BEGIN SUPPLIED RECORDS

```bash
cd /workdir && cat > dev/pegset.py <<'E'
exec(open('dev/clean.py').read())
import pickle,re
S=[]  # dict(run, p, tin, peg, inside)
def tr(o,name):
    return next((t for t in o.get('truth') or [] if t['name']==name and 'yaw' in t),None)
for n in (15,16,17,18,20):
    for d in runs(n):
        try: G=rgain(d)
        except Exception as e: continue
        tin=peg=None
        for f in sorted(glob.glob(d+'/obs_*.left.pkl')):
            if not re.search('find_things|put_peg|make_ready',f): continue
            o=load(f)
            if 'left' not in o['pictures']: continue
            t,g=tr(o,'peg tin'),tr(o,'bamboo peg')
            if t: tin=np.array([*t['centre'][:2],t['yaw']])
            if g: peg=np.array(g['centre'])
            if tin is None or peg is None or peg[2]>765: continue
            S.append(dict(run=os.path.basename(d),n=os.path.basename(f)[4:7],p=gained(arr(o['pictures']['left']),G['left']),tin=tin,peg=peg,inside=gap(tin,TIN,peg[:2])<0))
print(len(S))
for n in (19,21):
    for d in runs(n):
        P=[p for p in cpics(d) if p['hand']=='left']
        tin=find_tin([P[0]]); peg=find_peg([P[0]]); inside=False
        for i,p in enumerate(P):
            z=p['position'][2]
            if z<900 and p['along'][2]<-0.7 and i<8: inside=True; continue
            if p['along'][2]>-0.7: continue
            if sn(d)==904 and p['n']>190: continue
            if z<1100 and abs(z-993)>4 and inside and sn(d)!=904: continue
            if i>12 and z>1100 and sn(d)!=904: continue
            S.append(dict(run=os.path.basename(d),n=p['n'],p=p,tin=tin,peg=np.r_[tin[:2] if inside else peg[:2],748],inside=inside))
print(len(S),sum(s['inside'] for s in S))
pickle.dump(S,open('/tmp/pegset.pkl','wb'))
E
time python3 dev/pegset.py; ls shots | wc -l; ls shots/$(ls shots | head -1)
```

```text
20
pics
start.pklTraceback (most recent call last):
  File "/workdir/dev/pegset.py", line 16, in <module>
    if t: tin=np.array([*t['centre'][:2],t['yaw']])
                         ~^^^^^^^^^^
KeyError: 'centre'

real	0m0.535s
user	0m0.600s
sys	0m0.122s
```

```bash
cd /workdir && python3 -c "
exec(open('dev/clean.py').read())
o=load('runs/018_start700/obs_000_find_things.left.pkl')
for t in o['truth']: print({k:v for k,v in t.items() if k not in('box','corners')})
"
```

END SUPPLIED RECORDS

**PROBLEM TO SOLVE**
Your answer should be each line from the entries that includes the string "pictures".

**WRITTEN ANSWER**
            if 'left' not in o['pictures']: continue
            S.append(dict(run=os.path.basename(d),n=os.path.basename(f)[4:7],p=gained(arr(o['pictures']['left']),G['left']),tin=tin,peg=peg,inside=gap(tin,TIN,peg[:2])<0))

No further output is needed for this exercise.